The Accounts

by Katie Peterson

reviewed by Heather Treseler

Katie Peterson’s The Accounts, winner of this year’s Rilke Prize, affirms Anne Carson’s claim that writing is an erotic act, a reaching beyond the present reality toward someone or somewhere else. Eros and death are uncomfortable bedfellows: we didn’t need Freud to tell us that. But in Peterson’s collection, erotic longing and primary loss are only one set of arterial branches at the heart of “the story.” The Accounts is a gripping examination of the experience of a parent’s death, but these poems also convey what it means to live in the world as a sophisticated reader. In showing where our narratives touch and intersect, The Accounts is as much about the sexuality of reading as it is about what Julia Kristeva called “amorous passion’s somber lining.”
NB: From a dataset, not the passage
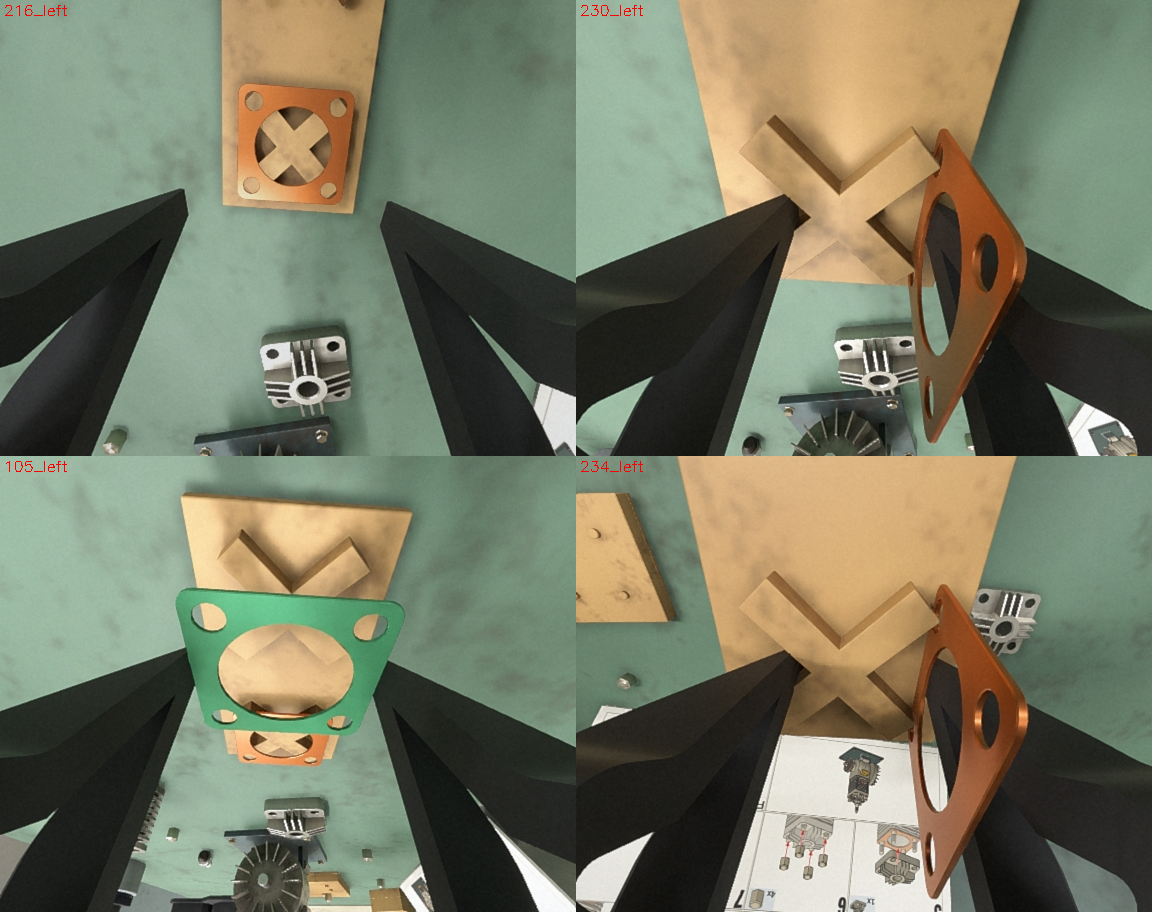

In Peterson’s opening poem, “Spring,” the speaker is rereading King Lear while imagining her lover reading Tess of the d’Urbervilles for the first time. Suddenly, the plot lines merge:

Cordelia with the armies of her husband
scouring the unharvested corn of her homeland
for her naked, wandering, delusional father.
Tess at the dairy, good at her job. Angel
in the field, his fingers on the strings of his harp.
You carrying me into a lake in August,
the summer my mother left the earth.

What is remarkable about Peterson’s collection is that it presents elegy with poignancy and psychological depth while resisting the claustrophobia of mourning. In The Accounts, death is not a widening gyre, a mouth swallowing us into an isolated interiority, but a door to other plots unfolding with richness and synchronicity. The title poem, for instance, recounts a mother’s last moments from several perspectives, taking as its own imperative “Do not ask what has been / lost. Ask what changed.” Exploring loss as unscripted transformation, the poem’s “accounts” complicate the narrative lent to death by science and the Judeo-Christian paradigm.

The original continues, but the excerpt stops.